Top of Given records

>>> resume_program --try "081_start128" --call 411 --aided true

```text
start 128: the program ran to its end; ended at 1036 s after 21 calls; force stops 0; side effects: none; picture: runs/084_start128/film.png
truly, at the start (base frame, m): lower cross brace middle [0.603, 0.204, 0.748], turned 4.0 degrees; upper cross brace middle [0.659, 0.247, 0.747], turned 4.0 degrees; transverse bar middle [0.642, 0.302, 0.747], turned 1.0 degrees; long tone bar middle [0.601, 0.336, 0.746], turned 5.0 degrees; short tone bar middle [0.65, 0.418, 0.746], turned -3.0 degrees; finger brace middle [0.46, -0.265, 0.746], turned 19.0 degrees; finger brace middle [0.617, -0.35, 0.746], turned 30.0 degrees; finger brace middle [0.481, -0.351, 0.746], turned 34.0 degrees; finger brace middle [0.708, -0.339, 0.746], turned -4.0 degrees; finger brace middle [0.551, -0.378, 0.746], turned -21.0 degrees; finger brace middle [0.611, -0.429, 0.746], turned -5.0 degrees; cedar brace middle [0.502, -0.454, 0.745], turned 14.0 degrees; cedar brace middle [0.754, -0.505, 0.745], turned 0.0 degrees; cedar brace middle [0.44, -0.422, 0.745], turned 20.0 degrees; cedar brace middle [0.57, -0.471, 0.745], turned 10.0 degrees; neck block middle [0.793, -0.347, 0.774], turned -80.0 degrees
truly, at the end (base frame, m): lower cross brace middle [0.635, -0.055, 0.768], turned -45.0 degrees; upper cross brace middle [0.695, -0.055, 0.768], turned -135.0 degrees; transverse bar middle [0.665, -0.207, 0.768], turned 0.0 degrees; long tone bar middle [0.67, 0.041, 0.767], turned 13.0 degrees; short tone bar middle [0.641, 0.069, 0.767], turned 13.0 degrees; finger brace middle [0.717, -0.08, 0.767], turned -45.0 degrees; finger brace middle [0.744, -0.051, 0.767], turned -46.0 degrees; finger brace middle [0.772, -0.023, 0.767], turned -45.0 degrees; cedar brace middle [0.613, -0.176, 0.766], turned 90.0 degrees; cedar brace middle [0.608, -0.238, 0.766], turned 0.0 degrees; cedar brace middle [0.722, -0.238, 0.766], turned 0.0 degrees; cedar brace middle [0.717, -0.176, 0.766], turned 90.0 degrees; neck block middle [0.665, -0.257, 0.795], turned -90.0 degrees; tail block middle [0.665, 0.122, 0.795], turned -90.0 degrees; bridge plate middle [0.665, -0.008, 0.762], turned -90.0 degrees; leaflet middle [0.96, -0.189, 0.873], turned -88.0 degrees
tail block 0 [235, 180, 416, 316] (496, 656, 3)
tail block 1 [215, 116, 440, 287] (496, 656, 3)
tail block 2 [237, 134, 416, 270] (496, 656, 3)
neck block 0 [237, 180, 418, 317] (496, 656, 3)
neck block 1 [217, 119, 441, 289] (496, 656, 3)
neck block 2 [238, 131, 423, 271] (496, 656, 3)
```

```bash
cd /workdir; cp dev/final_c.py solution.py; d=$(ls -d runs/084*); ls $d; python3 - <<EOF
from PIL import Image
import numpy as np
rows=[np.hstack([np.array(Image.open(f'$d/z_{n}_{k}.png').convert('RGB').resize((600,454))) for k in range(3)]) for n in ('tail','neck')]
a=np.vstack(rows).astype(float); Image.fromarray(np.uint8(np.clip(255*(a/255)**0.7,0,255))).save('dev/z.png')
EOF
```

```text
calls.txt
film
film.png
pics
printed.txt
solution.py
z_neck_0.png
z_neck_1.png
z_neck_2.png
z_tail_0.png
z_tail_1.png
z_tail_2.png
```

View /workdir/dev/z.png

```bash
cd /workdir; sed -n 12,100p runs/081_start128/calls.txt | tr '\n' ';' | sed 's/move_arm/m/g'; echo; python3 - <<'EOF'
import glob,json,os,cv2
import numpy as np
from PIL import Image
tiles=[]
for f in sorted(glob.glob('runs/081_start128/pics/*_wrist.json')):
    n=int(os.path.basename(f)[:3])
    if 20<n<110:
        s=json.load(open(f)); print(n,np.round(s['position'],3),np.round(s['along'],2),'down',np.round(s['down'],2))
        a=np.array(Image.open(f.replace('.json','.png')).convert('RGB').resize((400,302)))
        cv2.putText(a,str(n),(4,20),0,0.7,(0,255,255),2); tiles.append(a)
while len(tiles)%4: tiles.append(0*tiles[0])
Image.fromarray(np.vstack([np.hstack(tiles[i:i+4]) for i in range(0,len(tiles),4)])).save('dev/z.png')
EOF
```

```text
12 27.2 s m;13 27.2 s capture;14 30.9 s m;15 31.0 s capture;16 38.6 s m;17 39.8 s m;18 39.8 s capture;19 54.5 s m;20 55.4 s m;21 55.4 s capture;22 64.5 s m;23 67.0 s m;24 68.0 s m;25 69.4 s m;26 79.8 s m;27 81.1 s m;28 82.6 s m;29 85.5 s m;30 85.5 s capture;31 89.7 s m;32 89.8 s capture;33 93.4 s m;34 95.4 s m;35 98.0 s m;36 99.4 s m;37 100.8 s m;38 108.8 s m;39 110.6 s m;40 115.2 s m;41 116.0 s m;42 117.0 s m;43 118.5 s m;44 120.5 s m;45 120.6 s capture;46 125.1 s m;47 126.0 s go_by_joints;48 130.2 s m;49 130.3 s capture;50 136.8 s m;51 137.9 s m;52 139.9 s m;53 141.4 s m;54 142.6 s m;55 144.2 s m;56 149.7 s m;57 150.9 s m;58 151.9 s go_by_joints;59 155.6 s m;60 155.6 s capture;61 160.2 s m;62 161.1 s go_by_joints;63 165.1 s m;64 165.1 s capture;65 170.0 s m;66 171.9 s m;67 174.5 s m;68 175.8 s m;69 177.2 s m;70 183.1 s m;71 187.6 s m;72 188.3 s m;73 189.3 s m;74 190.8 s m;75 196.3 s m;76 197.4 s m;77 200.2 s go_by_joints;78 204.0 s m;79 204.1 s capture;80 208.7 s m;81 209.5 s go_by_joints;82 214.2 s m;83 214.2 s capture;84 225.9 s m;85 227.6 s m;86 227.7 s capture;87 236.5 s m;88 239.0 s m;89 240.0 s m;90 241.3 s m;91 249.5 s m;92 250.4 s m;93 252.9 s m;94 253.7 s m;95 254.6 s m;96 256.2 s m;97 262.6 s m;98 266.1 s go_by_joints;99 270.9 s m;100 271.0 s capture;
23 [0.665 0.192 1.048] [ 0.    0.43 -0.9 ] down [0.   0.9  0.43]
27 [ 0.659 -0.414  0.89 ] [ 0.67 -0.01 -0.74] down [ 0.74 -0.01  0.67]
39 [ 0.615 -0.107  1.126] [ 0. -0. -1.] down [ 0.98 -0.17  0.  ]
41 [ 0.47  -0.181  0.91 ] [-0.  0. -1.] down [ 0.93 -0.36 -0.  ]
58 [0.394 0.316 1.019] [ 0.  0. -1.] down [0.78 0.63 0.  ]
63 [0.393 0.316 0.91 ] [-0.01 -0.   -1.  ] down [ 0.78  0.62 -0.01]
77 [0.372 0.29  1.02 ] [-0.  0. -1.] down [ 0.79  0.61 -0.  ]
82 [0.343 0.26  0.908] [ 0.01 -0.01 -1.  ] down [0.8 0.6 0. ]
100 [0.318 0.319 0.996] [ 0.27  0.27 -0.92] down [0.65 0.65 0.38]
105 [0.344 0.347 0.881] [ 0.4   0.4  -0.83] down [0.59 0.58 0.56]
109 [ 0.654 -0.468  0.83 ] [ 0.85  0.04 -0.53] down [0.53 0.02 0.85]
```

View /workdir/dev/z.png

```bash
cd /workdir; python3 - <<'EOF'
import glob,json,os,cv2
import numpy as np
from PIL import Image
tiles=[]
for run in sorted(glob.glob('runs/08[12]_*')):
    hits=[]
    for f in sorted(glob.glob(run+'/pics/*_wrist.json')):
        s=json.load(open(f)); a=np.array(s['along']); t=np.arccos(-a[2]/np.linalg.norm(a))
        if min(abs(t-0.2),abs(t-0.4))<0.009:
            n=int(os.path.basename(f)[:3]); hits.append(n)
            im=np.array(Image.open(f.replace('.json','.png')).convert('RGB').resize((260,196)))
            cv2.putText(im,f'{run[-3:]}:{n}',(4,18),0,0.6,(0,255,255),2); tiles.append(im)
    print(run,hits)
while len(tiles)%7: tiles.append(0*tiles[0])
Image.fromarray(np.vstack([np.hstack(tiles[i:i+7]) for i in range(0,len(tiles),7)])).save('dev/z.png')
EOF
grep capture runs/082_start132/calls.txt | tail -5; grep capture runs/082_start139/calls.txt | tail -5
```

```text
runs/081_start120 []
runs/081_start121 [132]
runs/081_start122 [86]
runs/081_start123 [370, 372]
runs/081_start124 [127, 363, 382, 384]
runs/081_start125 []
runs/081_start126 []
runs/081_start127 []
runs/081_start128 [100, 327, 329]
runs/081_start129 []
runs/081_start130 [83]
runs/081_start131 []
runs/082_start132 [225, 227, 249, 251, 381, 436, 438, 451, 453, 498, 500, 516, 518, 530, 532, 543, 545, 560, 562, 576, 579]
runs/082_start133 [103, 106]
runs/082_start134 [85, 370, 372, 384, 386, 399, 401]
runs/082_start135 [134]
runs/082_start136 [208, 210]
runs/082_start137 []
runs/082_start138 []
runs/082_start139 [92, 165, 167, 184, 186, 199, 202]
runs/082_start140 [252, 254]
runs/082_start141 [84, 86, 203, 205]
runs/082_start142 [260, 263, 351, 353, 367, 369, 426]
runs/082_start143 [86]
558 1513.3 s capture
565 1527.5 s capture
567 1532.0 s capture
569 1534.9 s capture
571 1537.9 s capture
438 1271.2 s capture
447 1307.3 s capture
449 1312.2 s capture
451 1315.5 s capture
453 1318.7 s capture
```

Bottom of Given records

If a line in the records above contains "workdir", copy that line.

cd /workdir; cp dev/final_c.py solution.py; d=$(ls -d runs/084*); ls $d; python3 - <<EOF
View /workdir/dev/z.png
cd /workdir; sed -n 12,100p runs/081_start128/calls.txt | tr '\n' ';' | sed 's/move_arm/m/g'; echo; python3 - <<'EOF'
View /workdir/dev/z.png
cd /workdir; python3 - <<'EOF'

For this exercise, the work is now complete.